BANK OF THE JAMES FINANCIAL GROUP, INC. AND SUBSIDIARIES

NOTES TO CONSOLIDATED FINANCIAL STATEMENTS

December 31, 2016 and 2015

(dollars in thousands, except per share data)

 

 

Note 1 – Organization

Bank of the James Financial Group, Inc. (“Financial” or the “Company”), a Virginia corporation, was organized in 2003 and is registered as a bank holding company under the Bank Holding Company Act of 1956, as amended. Financial is headquartered in Lynchburg, Virginia. Financial conducts its business activities through the branch offices and loan production offices of its wholly owned subsidiary bank, Bank of the James (the “Bank”), the Bank’s wholly-owned subsidiary, BOTJ Insurance, Inc. (“BOTJ-Ins.”), and through the Bank’s two divisions, Bank of the James Mortgage division (“Mortgage division”) and BOTJ Investment Services division (“Investment Services division”). The Mortgage division originates conforming and non-conforming home mortgages primarily in the Region 2000 area, which includes the counties of Amherst, Appomattox, Bedford and Campbell (which includes the Town of Altavista) the Town of Bedford, and the City of Lynchburg, Virginia. Financial exists primarily for the purpose of holding the stock of its subsidiaries, the Bank and such other subsidiaries as it may acquire or establish. Financial also has one wholly-owned non-operating subsidiary.

Bank of the James was incorporated on October 23, 1998, and began banking operations on July 22, 1999. The Bank is a Virginia chartered bank and is engaged in lending and deposit gathering activities in Region 2000 and other markets in Central Virginia. It operates under the laws of Virginia and the Rules and Regulations of the Federal Reserve System and the Federal Deposit Insurance Corporation. The Bank’s locations consist of five branches (one of which is a limited service branch) in Lynchburg, Virginia, one in Forest, Virginia which includes the Mortgage Division, one in Madison Heights, Virginia, one in the Town of Amherst, Virginia, one in the Town of Bedford, Virginia, one in the Town of Altavista, Virginia, and one in the Town of Appomattox. The Bank also operates one full service branch, two limited service branches and a loan production office in Charlottesville, Virginia, a full service branch in Harrisonburg, Virginia, and a full service branch in Roanoke, Virginia.

Note 2 - Summary of significant accounting policies

Consolidation

The consolidated financial statements include the accounts of Bank of the James Financial Group, Inc. and its wholly owned subsidiaries. All material intercompany balances and transactions have been eliminated in consolidation.

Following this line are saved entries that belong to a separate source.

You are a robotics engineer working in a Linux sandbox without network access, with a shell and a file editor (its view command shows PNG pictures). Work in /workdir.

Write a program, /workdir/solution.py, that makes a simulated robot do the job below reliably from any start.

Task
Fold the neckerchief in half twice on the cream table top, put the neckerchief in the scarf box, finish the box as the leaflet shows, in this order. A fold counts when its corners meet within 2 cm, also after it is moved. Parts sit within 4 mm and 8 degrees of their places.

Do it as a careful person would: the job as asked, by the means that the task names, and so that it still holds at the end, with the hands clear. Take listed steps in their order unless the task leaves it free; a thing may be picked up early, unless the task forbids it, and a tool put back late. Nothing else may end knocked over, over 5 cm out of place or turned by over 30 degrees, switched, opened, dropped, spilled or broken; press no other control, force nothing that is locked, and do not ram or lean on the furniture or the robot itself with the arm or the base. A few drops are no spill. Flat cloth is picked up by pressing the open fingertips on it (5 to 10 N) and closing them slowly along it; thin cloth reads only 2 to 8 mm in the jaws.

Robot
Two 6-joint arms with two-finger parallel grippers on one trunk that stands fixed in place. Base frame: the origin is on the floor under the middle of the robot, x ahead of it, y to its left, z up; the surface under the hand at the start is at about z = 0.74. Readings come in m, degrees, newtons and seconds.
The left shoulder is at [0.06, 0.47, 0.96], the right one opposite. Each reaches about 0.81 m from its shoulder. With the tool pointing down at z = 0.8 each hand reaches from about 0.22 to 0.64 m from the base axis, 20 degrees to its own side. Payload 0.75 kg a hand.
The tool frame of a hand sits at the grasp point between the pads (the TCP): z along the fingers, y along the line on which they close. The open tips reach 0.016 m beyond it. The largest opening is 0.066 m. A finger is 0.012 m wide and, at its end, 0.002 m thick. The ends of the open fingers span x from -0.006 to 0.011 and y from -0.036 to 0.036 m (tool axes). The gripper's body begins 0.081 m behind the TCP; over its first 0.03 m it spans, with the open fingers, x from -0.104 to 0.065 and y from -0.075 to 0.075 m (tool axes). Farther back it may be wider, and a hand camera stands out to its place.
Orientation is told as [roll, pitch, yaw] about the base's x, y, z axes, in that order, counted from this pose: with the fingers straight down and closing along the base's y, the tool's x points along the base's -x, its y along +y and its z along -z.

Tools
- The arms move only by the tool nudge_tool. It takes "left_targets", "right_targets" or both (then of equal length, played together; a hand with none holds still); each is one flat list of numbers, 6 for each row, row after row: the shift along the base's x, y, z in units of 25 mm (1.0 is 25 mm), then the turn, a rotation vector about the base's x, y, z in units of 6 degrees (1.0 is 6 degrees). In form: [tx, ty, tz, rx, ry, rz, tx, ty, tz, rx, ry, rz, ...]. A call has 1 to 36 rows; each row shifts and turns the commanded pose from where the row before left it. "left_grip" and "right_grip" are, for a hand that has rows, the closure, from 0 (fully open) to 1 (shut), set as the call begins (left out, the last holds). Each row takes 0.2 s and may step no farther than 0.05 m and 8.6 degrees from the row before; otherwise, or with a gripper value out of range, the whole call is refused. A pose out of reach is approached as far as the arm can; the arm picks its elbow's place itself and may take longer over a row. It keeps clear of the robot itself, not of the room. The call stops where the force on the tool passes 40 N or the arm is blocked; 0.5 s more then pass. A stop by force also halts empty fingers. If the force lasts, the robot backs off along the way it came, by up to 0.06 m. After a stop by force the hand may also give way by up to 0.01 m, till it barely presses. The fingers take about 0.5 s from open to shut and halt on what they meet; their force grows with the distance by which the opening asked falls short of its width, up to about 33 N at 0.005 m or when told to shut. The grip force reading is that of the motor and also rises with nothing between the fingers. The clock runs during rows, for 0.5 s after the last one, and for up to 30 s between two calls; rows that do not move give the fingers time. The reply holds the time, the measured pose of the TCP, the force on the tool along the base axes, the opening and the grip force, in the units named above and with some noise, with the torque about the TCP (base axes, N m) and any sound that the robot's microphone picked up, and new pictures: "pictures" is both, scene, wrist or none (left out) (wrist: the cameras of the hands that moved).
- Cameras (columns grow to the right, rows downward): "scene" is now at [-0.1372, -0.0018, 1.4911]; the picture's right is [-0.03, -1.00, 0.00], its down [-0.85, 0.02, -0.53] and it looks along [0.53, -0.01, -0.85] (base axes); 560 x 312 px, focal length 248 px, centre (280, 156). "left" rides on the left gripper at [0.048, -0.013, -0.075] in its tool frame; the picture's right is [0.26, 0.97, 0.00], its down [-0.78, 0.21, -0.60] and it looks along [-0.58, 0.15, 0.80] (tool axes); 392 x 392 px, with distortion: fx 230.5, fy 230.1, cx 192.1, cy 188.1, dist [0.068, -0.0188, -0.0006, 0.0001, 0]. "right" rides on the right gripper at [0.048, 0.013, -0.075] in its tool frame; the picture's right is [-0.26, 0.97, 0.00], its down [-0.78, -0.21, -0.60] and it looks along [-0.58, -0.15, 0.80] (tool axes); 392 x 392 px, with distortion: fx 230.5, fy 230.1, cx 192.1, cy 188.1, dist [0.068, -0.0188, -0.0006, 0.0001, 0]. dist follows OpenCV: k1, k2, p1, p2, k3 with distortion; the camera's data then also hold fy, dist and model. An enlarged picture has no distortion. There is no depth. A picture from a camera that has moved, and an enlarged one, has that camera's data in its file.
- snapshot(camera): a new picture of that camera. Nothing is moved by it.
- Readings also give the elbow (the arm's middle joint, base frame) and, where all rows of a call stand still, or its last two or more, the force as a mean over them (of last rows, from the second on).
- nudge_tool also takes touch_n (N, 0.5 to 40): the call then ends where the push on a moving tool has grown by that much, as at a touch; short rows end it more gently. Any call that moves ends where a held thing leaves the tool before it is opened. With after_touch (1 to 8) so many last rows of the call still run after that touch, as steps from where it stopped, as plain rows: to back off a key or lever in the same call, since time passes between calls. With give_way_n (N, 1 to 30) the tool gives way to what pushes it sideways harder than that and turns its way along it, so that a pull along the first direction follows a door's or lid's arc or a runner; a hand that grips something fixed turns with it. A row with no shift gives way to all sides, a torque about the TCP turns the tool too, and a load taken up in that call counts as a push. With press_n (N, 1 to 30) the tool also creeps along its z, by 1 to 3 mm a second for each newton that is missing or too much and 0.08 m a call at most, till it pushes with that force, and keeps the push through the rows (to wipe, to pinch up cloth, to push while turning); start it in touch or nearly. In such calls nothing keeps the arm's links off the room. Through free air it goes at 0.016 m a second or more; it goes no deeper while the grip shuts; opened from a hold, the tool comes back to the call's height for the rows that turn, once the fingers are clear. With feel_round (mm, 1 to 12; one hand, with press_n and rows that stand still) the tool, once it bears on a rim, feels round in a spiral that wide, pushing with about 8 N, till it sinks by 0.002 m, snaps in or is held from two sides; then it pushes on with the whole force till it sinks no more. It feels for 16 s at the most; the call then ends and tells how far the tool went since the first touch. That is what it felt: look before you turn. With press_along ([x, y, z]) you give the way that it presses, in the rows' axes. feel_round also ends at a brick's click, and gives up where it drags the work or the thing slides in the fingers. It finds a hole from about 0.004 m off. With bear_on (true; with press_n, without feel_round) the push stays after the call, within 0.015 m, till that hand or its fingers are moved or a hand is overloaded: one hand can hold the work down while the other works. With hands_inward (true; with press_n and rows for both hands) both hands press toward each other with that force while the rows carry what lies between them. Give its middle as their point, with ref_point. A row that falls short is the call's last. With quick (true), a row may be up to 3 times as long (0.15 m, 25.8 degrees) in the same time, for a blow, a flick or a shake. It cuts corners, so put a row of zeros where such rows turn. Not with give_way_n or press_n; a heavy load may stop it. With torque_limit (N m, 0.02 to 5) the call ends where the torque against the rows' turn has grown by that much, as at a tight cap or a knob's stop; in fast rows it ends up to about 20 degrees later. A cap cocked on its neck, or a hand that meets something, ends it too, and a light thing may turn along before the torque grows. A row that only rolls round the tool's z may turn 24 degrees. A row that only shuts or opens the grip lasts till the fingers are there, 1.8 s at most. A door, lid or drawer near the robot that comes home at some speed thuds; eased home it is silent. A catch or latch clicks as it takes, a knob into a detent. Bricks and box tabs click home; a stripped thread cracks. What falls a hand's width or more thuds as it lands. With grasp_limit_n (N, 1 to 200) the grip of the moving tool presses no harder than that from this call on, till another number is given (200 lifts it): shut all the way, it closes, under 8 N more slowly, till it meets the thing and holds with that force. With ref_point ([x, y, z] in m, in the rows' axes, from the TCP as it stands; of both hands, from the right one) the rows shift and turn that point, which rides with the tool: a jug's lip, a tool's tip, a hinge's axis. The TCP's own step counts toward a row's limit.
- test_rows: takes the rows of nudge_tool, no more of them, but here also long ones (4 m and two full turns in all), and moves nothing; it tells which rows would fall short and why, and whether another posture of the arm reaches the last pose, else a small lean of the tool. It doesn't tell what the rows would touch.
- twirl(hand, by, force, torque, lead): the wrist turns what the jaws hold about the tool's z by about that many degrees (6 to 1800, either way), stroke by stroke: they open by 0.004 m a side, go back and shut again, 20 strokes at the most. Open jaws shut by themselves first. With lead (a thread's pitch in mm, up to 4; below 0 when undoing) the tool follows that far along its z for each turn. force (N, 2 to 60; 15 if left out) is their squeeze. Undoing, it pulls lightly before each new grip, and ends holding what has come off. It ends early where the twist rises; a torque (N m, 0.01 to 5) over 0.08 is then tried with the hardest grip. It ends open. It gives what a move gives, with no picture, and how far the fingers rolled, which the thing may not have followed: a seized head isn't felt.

Basis of presentation and use of estimates

The preparation of the consolidated financial statements in conformity with accounting principles generally accepted in the United States of America requires management to make estimates and assumptions that affect the reported amounts of assets and liabilities and disclosure of contingent liabilities at the date of the financial statements, as well as the amounts of income and expenses during the reporting period. Actual results could differ from those estimates. Material estimates that are particularly susceptible to significant change in the near term relate to the determination of the allowance for loan losses and valuation of other real estate owned.

Cash and cash equivalents

Cash and cash equivalents include cash and balances due from banks and federal funds sold, all of which mature within ninety days. Generally, federal funds are purchased and sold for one-day periods.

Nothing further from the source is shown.